Linke Antwort notwendig

  1. Unmut und Wut sind am zunehmen. Das ist nicht per se schlecht, sondern kann im Gegenteil der Stoff sein mit dem das Feuer unterm Hintern der Bourgeoisie entfacht wird. Die „Wir sitzen alle im selben Boot“-Logik (auch bekannt als „geht’s der Wirtschaft gut, geht’s uns allen gut“) greift immer weniger. Die Unterschiede zwischen oben und unten, ihnen und uns, ArbeiterInnenklasse und Kapital werden nicht nur sichtbarer, sondern auch stärker wahrgenommen. Auch in den Mittelschichten gärt es angesichts einer düsteren Perspektive für die Zukunft.

  2. Aktuell entwickelt diese Stimmung auch kapitalismuskritische Züge. Ausdruck davon ist z.B. die starke Ablehnung von CETA und TTIP. Doch aufgrund von Jahrzehnten der Sozialpartnerschaft und der Klassenkollaboration ist das Klassenbewußtsein schwach bzw. verkümmert.
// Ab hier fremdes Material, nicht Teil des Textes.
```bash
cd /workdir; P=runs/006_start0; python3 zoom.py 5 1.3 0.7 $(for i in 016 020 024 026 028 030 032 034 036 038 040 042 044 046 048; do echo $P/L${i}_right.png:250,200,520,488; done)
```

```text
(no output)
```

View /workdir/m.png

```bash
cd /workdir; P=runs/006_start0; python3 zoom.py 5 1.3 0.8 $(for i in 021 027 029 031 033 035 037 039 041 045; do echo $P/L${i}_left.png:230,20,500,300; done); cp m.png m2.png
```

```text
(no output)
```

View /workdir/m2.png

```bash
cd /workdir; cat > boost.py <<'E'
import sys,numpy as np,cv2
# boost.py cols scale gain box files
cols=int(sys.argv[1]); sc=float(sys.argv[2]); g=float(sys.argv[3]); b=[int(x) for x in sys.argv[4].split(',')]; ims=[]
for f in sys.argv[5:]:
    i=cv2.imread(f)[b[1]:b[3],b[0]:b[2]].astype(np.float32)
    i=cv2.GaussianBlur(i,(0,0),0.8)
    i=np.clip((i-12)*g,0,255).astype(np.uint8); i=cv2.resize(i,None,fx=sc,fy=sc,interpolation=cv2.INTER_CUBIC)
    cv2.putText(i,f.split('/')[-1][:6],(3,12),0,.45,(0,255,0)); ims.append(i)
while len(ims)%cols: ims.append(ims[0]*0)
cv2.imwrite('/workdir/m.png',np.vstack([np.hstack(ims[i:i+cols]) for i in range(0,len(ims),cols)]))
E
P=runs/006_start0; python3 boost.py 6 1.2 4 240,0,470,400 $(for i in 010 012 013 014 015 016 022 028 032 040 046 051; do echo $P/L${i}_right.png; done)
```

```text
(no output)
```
Darum können auch rechte Kräfte diese Stimmung der Unzufriedenheit aufgreifen. Dass ein kleinbürgerlicher Wirrkopf wie Düringer, der selbst in der Flüchtlingshilfe aktiv ist, im Bündnis mit Rechtskonservativen und Rechtsextremen landet, ist Ausdruck des Fehlens einer linken Alternative.

  3. Die FPÖ hält sich vor der Bundespräsidentschaftswahl im Dezember sichtlich zurück und versucht, keine neuen Skandale zu produzieren. Doch ein Präsident Hofer in 1-2 Jahren in Kombination mit einem Kanzler Strache ist eine reale Gefahr. Eine Gefahr, die vielen Menschen Angst macht. Denn die zunehmenden rassistischen Übergriffe, die Präsenz von rechter Gewalt und Drohungen sind längst kein Randthema mehr. In den Wochen vor der Bundespräsidentschaftswahl wird daher die Polarisierung wieder zunehmen. Wenn allerdings kein neuer Skandal aufkommt, wird diese nicht das Level von vor der ersten 2. Runde erreichen, da (die) Wahlen als zunehmend entbehrbar wahrgenommen werden. Wenn Van der Bellen gewählt wird, bedeutet das eine Fortsetzung der aktuellen Politik sowie eine kleine Atempause, um den Aufbau einer neuen politischen Kraft voran zu treiben. Auch wenn Hofer gewählt werden sollte, bedeutet das nicht den Untergang, sondern eine Beschleunigung von rassistischer und neoliberaler (Kürzungs-)Politik. Der Aufbau einer linken Alternative zu Rechtsextremismus und etablierten Parteien ist dann um so dringlicher.